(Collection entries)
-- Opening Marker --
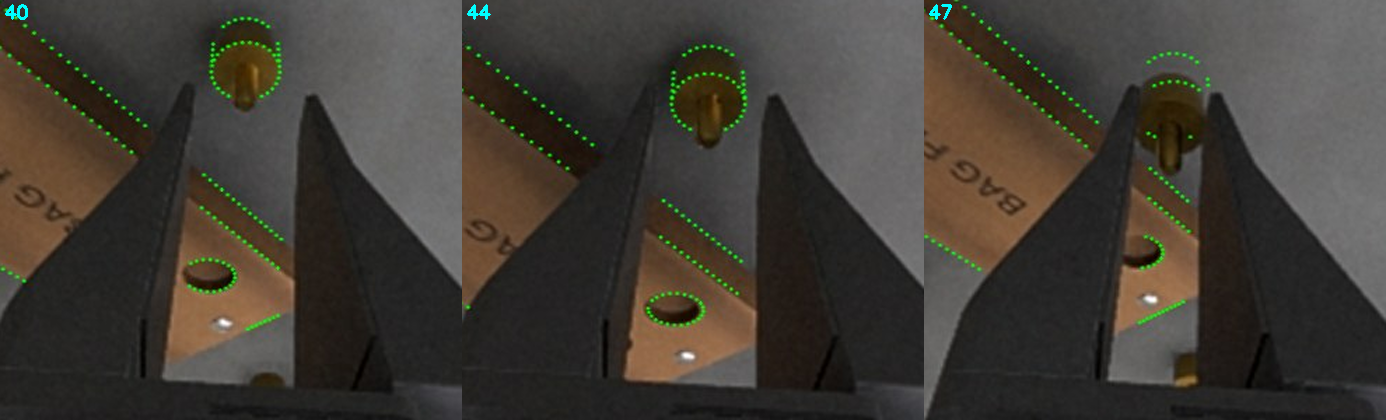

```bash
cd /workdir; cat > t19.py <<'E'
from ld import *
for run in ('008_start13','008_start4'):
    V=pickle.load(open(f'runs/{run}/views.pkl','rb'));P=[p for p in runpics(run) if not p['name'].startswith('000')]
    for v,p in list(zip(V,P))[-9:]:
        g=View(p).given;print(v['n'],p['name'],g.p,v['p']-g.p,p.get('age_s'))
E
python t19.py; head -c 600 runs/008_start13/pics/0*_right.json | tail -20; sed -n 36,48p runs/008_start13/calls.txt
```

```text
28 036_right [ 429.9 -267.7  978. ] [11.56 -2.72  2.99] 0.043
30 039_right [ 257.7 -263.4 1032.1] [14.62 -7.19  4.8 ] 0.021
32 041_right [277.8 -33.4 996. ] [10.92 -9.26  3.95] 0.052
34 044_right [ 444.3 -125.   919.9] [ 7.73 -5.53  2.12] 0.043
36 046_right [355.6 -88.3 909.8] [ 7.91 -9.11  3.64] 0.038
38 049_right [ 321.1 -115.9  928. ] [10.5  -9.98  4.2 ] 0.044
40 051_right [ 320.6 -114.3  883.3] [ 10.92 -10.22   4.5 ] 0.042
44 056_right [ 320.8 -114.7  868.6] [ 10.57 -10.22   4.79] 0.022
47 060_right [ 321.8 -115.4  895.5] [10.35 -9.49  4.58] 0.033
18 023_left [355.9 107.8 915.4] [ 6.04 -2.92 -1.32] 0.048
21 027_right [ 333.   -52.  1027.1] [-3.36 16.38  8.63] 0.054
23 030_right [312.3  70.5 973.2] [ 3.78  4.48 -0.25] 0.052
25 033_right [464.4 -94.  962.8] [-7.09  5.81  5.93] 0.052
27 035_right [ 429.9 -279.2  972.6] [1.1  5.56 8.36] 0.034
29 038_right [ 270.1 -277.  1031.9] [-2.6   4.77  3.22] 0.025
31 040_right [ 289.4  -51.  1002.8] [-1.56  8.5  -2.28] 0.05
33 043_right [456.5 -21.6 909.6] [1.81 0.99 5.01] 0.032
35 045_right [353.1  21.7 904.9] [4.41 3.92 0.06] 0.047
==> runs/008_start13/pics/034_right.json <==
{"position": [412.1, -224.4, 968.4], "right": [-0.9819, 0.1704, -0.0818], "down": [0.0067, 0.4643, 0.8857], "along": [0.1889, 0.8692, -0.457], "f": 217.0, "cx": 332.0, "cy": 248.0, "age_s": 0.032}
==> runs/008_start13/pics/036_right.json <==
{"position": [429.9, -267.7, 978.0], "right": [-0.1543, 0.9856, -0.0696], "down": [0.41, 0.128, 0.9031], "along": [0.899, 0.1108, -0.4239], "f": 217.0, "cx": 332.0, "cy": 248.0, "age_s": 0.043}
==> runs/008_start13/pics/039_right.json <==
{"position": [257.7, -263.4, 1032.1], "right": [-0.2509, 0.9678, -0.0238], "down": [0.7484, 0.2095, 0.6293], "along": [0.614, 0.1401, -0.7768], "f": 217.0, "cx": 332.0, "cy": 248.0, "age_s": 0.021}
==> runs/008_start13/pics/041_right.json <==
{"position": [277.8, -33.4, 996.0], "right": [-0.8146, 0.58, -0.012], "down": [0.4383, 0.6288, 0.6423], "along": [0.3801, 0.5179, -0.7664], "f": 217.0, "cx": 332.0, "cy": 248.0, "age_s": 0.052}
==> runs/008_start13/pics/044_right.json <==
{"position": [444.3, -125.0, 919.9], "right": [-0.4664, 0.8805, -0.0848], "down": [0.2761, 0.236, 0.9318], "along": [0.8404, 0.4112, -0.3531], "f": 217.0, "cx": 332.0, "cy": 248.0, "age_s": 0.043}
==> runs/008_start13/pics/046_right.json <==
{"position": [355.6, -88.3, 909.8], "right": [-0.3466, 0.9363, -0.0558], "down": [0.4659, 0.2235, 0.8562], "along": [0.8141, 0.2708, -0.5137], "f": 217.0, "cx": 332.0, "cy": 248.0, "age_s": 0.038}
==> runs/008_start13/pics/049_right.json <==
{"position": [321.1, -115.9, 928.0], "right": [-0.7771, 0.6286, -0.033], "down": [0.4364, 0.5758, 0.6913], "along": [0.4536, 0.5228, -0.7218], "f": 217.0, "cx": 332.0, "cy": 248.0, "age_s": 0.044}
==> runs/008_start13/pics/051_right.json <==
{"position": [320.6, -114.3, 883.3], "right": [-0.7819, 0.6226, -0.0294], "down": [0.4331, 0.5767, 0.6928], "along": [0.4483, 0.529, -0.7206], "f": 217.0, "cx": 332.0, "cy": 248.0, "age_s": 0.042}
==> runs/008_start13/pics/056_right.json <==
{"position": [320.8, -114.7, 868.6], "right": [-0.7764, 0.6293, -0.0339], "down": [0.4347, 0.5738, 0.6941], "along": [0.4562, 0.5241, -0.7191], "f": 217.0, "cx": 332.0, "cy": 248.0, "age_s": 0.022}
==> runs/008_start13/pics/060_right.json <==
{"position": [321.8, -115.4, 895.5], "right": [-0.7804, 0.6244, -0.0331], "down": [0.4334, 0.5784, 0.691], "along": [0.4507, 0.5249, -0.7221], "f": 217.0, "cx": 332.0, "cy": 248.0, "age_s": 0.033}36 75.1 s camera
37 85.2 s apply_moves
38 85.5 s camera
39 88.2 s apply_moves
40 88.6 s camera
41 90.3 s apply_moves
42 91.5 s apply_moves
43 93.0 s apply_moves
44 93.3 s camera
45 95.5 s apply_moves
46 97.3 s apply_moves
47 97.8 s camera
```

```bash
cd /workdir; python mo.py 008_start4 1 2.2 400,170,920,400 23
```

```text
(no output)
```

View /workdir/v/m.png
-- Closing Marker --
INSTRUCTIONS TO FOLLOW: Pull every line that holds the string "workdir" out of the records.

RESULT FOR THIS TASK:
cd /workdir; cat > t19.py <<'E'
cd /workdir; python mo.py 008_start4 1 2.2 400,170,920,400 23
View /workdir/v/m.png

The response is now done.